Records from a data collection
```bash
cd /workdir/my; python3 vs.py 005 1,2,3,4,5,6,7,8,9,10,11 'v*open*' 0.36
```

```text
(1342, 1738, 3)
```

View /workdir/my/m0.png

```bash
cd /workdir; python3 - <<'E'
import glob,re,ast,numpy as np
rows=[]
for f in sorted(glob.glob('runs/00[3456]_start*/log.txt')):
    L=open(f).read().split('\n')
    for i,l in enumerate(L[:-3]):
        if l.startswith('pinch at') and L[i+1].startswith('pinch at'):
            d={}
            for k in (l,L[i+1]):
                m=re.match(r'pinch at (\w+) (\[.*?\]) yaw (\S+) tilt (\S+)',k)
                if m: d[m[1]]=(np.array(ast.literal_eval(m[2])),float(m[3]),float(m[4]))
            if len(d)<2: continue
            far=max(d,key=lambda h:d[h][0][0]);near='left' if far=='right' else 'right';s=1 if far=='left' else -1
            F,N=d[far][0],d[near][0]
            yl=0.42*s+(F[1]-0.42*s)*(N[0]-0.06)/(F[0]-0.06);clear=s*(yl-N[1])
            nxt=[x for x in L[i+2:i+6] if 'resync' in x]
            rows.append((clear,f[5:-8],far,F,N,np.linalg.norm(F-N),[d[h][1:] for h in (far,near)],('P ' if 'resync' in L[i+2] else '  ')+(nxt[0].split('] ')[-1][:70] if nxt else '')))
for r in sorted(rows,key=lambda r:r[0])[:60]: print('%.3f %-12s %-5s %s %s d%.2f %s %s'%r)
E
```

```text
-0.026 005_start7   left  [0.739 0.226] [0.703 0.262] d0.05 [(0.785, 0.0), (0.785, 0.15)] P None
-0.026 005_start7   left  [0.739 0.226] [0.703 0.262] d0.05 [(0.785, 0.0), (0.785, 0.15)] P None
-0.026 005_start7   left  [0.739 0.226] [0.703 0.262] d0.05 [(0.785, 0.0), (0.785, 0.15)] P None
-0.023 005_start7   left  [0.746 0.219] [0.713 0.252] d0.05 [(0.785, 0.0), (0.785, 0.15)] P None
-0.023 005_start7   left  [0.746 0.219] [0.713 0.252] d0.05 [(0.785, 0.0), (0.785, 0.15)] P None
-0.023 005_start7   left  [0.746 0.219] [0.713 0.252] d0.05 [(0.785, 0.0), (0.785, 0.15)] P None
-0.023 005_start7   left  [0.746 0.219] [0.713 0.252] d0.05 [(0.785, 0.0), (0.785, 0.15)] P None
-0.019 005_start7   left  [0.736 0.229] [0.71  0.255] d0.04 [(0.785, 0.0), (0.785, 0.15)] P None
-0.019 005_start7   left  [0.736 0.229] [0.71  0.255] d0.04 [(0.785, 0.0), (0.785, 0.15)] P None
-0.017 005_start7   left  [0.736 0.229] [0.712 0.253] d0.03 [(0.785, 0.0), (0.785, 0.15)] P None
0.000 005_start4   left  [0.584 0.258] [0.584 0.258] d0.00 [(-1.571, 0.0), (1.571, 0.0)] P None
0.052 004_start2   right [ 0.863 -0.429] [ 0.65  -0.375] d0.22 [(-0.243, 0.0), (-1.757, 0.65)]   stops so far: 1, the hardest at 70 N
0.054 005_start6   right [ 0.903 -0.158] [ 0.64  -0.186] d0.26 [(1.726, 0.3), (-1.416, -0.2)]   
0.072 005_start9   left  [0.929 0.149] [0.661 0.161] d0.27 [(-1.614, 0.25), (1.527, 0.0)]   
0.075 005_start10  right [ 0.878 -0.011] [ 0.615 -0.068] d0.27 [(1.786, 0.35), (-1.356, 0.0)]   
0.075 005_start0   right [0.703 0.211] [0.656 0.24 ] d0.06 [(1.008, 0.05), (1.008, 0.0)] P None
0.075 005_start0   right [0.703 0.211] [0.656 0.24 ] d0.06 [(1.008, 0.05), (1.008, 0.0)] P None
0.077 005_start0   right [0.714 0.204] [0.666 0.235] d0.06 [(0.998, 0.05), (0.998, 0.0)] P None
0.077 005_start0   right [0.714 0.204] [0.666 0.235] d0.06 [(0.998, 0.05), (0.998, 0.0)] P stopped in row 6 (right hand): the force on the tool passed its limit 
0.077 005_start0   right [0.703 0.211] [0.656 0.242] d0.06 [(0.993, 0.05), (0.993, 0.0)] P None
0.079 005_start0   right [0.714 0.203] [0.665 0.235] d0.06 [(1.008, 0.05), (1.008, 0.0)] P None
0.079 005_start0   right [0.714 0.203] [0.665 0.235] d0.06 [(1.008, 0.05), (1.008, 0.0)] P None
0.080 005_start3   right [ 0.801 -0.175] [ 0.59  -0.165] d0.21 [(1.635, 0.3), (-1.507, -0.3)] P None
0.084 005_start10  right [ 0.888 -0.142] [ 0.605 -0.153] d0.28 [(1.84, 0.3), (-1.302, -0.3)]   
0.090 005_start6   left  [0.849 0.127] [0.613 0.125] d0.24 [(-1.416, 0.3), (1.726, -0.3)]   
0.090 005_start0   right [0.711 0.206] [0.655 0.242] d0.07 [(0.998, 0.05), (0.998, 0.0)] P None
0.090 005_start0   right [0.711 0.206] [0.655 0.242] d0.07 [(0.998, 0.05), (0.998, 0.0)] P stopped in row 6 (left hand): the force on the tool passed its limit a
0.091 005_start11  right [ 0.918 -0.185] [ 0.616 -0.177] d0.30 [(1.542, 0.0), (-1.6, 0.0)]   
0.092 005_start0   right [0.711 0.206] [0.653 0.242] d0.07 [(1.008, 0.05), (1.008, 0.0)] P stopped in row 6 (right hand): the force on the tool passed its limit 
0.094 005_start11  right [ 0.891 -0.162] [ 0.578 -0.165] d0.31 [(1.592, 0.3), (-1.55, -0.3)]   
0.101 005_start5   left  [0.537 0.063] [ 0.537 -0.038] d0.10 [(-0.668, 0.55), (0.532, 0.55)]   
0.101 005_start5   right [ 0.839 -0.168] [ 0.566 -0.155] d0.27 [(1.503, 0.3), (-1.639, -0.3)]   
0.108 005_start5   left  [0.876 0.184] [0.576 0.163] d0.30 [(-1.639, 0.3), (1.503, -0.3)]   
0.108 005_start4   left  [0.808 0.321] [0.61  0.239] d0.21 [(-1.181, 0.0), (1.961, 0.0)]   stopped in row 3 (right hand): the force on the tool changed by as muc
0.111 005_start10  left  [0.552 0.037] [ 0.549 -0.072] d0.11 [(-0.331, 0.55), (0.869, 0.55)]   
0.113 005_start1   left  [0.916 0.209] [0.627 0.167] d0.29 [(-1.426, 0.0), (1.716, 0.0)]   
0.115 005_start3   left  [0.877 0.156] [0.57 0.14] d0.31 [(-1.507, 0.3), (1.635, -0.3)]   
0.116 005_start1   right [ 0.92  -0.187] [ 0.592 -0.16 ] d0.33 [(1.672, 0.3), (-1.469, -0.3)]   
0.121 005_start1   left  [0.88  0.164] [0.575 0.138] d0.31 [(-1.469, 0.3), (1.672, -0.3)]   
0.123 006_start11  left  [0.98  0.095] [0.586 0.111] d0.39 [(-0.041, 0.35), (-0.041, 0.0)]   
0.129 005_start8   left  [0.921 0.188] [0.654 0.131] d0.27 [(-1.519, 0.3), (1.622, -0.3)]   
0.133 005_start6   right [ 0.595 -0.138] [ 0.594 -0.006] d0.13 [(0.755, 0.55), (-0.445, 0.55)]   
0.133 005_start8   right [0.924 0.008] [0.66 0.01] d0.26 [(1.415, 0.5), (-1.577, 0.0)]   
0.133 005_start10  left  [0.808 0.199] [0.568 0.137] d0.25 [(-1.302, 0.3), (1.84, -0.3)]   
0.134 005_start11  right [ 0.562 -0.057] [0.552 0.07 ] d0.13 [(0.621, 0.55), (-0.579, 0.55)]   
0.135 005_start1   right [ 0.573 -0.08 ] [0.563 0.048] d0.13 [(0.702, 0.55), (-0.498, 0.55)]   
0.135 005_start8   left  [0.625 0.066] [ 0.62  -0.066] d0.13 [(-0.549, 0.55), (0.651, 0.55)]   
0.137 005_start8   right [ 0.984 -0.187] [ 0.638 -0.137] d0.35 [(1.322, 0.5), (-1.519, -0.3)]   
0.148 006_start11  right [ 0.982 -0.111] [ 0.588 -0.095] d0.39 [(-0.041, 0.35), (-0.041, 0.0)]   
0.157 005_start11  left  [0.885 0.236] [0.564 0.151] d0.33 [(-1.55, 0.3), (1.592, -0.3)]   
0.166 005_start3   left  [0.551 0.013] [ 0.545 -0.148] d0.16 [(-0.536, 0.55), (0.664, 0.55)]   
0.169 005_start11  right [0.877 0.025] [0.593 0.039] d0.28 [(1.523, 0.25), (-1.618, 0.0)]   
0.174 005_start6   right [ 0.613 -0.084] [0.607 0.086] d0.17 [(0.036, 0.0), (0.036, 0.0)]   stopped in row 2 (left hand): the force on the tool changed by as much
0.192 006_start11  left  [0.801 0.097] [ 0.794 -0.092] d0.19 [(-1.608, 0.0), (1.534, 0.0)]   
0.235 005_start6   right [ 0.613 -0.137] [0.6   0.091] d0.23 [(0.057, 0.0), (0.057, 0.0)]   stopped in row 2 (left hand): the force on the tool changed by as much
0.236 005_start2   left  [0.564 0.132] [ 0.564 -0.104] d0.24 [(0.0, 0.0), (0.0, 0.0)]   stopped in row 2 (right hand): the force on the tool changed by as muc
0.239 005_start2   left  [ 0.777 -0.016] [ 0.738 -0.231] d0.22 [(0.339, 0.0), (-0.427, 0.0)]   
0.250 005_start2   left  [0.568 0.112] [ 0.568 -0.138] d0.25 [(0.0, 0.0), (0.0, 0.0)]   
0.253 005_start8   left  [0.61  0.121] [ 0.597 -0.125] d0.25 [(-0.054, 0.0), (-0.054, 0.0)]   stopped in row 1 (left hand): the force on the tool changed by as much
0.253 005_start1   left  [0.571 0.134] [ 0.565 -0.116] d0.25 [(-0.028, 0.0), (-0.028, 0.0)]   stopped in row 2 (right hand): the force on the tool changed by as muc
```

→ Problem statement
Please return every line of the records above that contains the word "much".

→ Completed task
0.174 005_start6   right [ 0.613 -0.084] [0.607 0.086] d0.17 [(0.036, 0.0), (0.036, 0.0)]   stopped in row 2 (left hand): the force on the tool changed by as much
0.235 005_start6   right [ 0.613 -0.137] [0.6   0.091] d0.23 [(0.057, 0.0), (0.057, 0.0)]   stopped in row 2 (left hand): the force on the tool changed by as much
0.253 005_start8   left  [0.61  0.121] [ 0.597 -0.125] d0.25 [(-0.054, 0.0), (-0.054, 0.0)]   stopped in row 1 (left hand): the force on the tool changed by as much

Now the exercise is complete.